The mere mention of fossil fuel phaseouts in the UN climate summit's texts is not enough to save humanity or the planet, and the oil and gas lobby is weakening commitments in Glasgow even further, international environmental groups say.

Vigorous commitments to phase out fossil fuels and end subsidies to the oil and gas sector need to occur during the final hours of negotiations at COP26 to avert climate catastrophe, Harjeet Singh of Climate Action Network (CAN) International said during a Friday morning press conference.

“We all know that fossil fuel has been the major, major cause of the problem, but this elephant has not even been in the room,” he said, adding the UN’s 2015 Paris Accord, the current global blueprint to address the climate crisis, fails to mention fossil fuel phaseouts.

Yet a mention of winding down coal in the latest draft of the negotiation text has been weakened, Singh said, undermining already insufficient commitments on fossil fuels.

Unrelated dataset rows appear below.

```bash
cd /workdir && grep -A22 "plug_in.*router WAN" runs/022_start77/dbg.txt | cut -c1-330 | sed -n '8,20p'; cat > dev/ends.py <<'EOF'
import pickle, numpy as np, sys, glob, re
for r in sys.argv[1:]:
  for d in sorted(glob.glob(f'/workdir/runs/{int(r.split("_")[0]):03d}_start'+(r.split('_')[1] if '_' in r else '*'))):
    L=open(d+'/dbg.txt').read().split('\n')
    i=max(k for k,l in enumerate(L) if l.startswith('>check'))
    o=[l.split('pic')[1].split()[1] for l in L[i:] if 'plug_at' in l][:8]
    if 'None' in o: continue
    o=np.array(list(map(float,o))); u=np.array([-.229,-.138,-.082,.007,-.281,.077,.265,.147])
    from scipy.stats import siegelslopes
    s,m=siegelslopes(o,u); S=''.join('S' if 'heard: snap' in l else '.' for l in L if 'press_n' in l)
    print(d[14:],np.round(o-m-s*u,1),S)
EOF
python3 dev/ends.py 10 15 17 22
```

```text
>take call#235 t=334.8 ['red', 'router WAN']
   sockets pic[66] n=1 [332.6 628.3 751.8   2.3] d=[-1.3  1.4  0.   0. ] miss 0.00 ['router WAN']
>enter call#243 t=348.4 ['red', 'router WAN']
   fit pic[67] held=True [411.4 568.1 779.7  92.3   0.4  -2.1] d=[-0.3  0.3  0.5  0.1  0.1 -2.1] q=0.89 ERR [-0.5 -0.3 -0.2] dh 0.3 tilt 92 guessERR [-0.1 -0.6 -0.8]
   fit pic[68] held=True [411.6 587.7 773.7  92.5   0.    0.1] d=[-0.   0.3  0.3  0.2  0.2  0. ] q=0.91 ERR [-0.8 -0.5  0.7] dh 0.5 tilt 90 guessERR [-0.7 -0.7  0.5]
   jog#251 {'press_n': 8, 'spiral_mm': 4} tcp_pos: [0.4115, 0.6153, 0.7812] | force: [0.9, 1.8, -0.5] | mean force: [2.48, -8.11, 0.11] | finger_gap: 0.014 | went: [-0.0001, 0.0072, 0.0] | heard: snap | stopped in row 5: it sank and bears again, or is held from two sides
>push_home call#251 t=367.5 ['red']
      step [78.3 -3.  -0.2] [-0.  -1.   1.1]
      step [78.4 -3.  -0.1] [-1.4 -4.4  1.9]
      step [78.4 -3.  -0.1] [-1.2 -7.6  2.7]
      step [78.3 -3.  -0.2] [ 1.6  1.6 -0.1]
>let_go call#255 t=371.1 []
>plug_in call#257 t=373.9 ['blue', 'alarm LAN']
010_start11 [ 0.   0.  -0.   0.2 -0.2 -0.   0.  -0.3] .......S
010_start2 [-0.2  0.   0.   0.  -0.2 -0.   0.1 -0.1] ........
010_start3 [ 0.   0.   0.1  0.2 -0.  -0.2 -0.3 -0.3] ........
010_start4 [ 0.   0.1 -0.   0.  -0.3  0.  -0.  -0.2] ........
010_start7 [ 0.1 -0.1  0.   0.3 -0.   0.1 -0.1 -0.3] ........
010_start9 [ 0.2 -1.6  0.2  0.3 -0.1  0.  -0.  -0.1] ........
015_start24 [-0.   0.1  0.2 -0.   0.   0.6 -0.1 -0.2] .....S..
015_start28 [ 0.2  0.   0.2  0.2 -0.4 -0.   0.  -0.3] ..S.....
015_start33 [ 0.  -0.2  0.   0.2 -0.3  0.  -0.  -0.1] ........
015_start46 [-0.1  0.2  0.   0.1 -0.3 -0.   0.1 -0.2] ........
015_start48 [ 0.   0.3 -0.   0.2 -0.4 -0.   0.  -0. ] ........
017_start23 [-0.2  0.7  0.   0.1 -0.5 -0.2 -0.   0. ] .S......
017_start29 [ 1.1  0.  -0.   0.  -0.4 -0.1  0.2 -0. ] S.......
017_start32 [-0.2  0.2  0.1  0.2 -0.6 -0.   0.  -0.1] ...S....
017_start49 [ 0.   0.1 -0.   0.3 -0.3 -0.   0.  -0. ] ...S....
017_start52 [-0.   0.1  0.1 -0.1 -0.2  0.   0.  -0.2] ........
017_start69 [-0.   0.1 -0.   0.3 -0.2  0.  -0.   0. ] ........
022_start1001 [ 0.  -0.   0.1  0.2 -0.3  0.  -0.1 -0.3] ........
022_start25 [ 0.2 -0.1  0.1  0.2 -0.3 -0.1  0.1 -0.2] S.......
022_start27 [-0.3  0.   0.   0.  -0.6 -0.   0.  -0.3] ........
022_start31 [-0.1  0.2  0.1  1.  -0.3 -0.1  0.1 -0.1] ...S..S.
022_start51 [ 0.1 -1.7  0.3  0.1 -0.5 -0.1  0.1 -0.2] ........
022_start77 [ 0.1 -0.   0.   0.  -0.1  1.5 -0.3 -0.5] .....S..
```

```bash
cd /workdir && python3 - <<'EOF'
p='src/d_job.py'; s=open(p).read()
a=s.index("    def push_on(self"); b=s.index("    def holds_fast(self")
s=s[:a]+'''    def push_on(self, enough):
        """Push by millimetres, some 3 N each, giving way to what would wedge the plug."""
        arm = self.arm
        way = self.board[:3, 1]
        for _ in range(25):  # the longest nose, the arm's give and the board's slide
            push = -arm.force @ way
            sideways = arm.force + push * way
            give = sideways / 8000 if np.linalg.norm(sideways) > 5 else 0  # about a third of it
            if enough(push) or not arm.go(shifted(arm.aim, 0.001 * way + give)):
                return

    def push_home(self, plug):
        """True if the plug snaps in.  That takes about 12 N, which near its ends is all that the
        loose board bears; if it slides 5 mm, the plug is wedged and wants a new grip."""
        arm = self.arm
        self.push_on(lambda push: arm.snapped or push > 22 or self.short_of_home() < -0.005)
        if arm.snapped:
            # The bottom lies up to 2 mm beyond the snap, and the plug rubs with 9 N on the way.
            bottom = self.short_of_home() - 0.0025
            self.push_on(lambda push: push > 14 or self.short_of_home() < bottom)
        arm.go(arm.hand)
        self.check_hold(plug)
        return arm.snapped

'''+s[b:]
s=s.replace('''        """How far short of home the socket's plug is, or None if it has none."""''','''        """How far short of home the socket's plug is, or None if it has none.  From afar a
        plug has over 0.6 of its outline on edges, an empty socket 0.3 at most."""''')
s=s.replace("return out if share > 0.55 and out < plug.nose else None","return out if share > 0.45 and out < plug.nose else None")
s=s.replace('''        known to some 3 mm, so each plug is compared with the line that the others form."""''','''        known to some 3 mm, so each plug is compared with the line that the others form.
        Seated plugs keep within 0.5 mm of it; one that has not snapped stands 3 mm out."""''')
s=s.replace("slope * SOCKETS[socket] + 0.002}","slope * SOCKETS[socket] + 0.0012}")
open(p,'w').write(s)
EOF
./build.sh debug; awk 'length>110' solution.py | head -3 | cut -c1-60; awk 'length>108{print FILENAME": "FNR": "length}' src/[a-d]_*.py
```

An earlier version of the draft text urged countries to “accelerate the phasing-out of coal and subsidies for fossil fuels.” The latest draft coming out of COP26 Friday morning, the last official day of the conference, instead pushes for a phaseout of “unabated coal power” and an end to “inefficient subsidies for fossil fuels.”

Mentioning fossil fuels in the UN climate summit's texts is not enough to save humanity or the planet, international environmental groups say. #COP26 #COP26xCNO

Catherine Abreu, founder of climate advocacy group Destination Zero and member of Canada’s net-zero advisory body, highlighted the irony that after three decades, climate summits still aren’t structured to tackle the biggest problem.

“This process that we designed … to take collective action on the climate crisis, has had almost nothing to say about the predominant cause of the climate crisis — the production and combustion of fossil fuels,” Abreu said.

“It's as if we built an entire multilateral system to address a global pandemic and never let it be said that the virus causing the pandemic was COVID-19.”

Abreu noted the number of fossil fuel lobbyists at COP26 outnumbers even the largest nations’ official delegations at the summit.

“We have sadly seen the hand of fossil fuel interests interfering with that text to water it down with weasel words like ‘unabated coal’ or ‘inefficient fossil fuel’ subsidies,” she said, noting such language has been employed in negotiations before, and without concrete action or phaseouts stipulated in COP26 agreements, there will be no possibility of limiting global warming to 1.5 C to avoid calamitous climate impacts.

Catherine Abreu, founder of Destination Zero, said the number of fossil fuel lobbyists outnumber even the largest nations’ official delegations at the UN climate conference in Glasgow. COP26 Screen shot

The world's five wealthiest nations — Canada, the U.S., Australia, Norway and the U.K. — are spending over $150 billion of taxpayers' money on fossil fuels, said Abreu, referring to a new report, The Fossil Fuelled 5, which outlines the widening gap between nations’ rhetoric on climate action and their plans to grow fossil fuel production.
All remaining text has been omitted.